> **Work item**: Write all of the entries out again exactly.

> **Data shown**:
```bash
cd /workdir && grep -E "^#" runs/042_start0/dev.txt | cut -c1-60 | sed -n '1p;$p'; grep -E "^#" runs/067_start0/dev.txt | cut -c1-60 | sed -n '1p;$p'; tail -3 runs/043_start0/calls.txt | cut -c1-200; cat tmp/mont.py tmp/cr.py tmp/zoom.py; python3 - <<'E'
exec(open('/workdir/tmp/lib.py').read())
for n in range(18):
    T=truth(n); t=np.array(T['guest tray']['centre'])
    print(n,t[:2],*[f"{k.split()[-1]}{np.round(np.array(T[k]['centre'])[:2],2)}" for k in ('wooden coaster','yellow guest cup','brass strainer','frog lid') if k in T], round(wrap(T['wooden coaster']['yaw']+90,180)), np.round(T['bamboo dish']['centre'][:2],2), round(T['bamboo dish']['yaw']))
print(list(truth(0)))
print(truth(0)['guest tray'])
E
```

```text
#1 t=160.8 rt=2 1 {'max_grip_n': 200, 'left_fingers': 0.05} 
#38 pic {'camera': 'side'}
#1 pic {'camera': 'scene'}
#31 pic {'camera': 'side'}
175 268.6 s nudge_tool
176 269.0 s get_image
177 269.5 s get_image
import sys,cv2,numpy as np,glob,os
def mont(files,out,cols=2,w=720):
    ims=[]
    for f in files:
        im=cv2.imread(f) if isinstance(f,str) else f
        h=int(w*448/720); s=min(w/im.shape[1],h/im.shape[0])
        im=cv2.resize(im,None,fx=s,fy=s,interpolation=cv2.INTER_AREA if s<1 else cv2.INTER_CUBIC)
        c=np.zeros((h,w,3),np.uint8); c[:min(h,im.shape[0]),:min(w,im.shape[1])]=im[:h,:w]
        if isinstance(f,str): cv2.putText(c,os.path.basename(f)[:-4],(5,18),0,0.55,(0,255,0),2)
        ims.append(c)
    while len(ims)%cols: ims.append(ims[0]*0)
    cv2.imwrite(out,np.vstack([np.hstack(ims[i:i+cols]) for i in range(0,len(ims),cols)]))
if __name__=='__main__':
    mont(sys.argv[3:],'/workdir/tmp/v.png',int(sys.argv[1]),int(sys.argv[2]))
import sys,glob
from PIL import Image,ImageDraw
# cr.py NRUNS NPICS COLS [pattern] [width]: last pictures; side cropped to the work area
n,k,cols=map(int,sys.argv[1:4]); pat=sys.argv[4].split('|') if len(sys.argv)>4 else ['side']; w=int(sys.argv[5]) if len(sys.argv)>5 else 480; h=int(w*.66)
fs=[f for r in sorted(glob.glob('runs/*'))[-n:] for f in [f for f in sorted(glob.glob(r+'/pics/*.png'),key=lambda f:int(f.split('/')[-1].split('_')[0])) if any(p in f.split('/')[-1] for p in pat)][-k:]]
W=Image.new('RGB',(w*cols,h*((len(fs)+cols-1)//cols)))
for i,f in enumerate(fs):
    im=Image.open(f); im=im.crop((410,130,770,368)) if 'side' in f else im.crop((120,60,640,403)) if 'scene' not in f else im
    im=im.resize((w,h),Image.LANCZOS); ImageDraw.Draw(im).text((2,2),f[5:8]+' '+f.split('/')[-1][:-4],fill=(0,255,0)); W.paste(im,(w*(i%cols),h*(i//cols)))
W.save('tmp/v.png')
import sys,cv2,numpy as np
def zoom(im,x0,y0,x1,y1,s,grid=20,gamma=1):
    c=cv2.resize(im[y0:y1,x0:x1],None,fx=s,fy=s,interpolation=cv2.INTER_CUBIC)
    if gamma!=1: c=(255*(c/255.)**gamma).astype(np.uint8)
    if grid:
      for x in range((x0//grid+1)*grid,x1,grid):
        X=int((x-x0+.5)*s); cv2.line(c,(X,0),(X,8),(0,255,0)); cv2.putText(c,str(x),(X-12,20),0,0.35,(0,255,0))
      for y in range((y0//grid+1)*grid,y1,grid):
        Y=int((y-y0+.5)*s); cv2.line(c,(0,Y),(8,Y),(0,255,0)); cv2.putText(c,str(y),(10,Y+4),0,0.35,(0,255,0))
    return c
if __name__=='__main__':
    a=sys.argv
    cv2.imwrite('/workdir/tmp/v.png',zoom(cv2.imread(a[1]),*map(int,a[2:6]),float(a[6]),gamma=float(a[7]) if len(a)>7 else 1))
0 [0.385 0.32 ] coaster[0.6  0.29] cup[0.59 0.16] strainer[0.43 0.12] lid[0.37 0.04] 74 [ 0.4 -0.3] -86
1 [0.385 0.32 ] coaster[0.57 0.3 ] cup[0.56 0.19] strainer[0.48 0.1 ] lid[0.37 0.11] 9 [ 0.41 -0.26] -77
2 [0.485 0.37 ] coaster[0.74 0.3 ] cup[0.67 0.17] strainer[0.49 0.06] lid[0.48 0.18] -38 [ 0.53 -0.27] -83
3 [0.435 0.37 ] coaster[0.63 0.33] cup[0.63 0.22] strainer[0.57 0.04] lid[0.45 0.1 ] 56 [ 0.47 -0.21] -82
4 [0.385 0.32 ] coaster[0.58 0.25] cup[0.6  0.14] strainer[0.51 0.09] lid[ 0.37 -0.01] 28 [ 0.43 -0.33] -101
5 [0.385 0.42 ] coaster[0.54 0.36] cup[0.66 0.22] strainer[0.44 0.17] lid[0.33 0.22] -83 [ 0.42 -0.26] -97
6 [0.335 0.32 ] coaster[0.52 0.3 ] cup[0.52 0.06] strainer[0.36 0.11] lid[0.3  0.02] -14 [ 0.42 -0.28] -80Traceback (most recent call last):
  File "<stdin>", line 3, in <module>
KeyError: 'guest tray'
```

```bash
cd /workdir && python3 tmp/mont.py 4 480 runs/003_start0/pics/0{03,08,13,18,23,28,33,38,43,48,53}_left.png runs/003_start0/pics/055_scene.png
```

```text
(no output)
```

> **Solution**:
```bash
cd /workdir && grep -E "^#" runs/042_start0/dev.txt | cut -c1-60 | sed -n '1p;$p'; grep -E "^#" runs/067_start0/dev.txt | cut -c1-60 | sed -n '1p;$p'; tail -3 runs/043_start0/calls.txt | cut -c1-200; cat tmp/mont.py tmp/cr.py tmp/zoom.py; python3 - <<'E'
exec(open('/workdir/tmp/lib.py').read())
for n in range(18):
    T=truth(n); t=np.array(T['guest tray']['centre'])
    print(n,t[:2],*[f"{k.split()[-1]}{np.round(np.array(T[k]['centre'])[:2],2)}" for k in ('wooden coaster','yellow guest cup','brass strainer','frog lid') if k in T], round(wrap(T['wooden coaster']['yaw']+90,180)), np.round(T['bamboo dish']['centre'][:2],2), round(T['bamboo dish']['yaw']))
print(list(truth(0)))
print(truth(0)['guest tray'])
E
```

```text
#1 t=160.8 rt=2 1 {'max_grip_n': 200, 'left_fingers': 0.05} 
#38 pic {'camera': 'side'}
#1 pic {'camera': 'scene'}
#31 pic {'camera': 'side'}
175 268.6 s nudge_tool
176 269.0 s get_image
177 269.5 s get_image
import sys,cv2,numpy as np,glob,os
def mont(files,out,cols=2,w=720):
    ims=[]
    for f in files:
        im=cv2.imread(f) if isinstance(f,str) else f
        h=int(w*448/720); s=min(w/im.shape[1],h/im.shape[0])
        im=cv2.resize(im,None,fx=s,fy=s,interpolation=cv2.INTER_AREA if s<1 else cv2.INTER_CUBIC)
        c=np.zeros((h,w,3),np.uint8); c[:min(h,im.shape[0]),:min(w,im.shape[1])]=im[:h,:w]
        if isinstance(f,str): cv2.putText(c,os.path.basename(f)[:-4],(5,18),0,0.55,(0,255,0),2)
        ims.append(c)
    while len(ims)%cols: ims.append(ims[0]*0)
    cv2.imwrite(out,np.vstack([np.hstack(ims[i:i+cols]) for i in range(0,len(ims),cols)]))
if __name__=='__main__':
    mont(sys.argv[3:],'/workdir/tmp/v.png',int(sys.argv[1]),int(sys.argv[2]))
import sys,glob
from PIL import Image,ImageDraw
# cr.py NRUNS NPICS COLS [pattern] [width]: last pictures; side cropped to the work area
n,k,cols=map(int,sys.argv[1:4]); pat=sys.argv[4].split('|') if len(sys.argv)>4 else ['side']; w=int(sys.argv[5]) if len(sys.argv)>5 else 480; h=int(w*.66)
fs=[f for r in sorted(glob.glob('runs/*'))[-n:] for f in [f for f in sorted(glob.glob(r+'/pics/*.png'),key=lambda f:int(f.split('/')[-1].split('_')[0])) if any(p in f.split('/')[-1] for p in pat)][-k:]]
W=Image.new('RGB',(w*cols,h*((len(fs)+cols-1)//cols)))
for i,f in enumerate(fs):
    im=Image.open(f); im=im.crop((410,130,770,368)) if 'side' in f else im.crop((120,60,640,403)) if 'scene' not in f else im
    im=im.resize((w,h),Image.LANCZOS); ImageDraw.Draw(im).text((2,2),f[5:8]+' '+f.split('/')[-1][:-4],fill=(0,255,0)); W.paste(im,(w*(i%cols),h*(i//cols)))
W.save('tmp/v.png')
import sys,cv2,numpy as np
def zoom(im,x0,y0,x1,y1,s,grid=20,gamma=1):
    c=cv2.resize(im[y0:y1,x0:x1],None,fx=s,fy=s,interpolation=cv2.INTER_CUBIC)
    if gamma!=1: c=(255*(c/255.)**gamma).astype(np.uint8)
    if grid:
      for x in range((x0//grid+1)*grid,x1,grid):
        X=int((x-x0+.5)*s); cv2.line(c,(X,0),(X,8),(0,255,0)); cv2.putText(c,str(x),(X-12,20),0,0.35,(0,255,0))
      for y in range((y0//grid+1)*grid,y1,grid):
        Y=int((y-y0+.5)*s); cv2.line(c,(0,Y),(8,Y),(0,255,0)); cv2.putText(c,str(y),(10,Y+4),0,0.35,(0,255,0))
    return c
if __name__=='__main__':
    a=sys.argv
    cv2.imwrite('/workdir/tmp/v.png',zoom(cv2.imread(a[1]),*map(int,a[2:6]),float(a[6]),gamma=float(a[7]) if len(a)>7 else 1))
0 [0.385 0.32 ] coaster[0.6  0.29] cup[0.59 0.16] strainer[0.43 0.12] lid[0.37 0.04] 74 [ 0.4 -0.3] -86
1 [0.385 0.32 ] coaster[0.57 0.3 ] cup[0.56 0.19] strainer[0.48 0.1 ] lid[0.37 0.11] 9 [ 0.41 -0.26] -77
2 [0.485 0.37 ] coaster[0.74 0.3 ] cup[0.67 0.17] strainer[0.49 0.06] lid[0.48 0.18] -38 [ 0.53 -0.27] -83
3 [0.435 0.37 ] coaster[0.63 0.33] cup[0.63 0.22] strainer[0.57 0.04] lid[0.45 0.1 ] 56 [ 0.47 -0.21] -82
4 [0.385 0.32 ] coaster[0.58 0.25] cup[0.6  0.14] strainer[0.51 0.09] lid[ 0.37 -0.01] 28 [ 0.43 -0.33] -101
5 [0.385 0.42 ] coaster[0.54 0.36] cup[0.66 0.22] strainer[0.44 0.17] lid[0.33 0.22] -83 [ 0.42 -0.26] -97
6 [0.335 0.32 ] coaster[0.52 0.3 ] cup[0.52 0.06] strainer[0.36 0.11] lid[0.3  0.02] -14 [ 0.42 -0.28] -80Traceback (most recent call last):
  File "<stdin>", line 3, in <module>
KeyError: 'guest tray'
```

```bash
cd /workdir && python3 tmp/mont.py 4 480 runs/003_start0/pics/0{03,08,13,18,23,28,33,38,43,48,53}_left.png runs/003_start0/pics/055_scene.png
```

```text
(no output)
```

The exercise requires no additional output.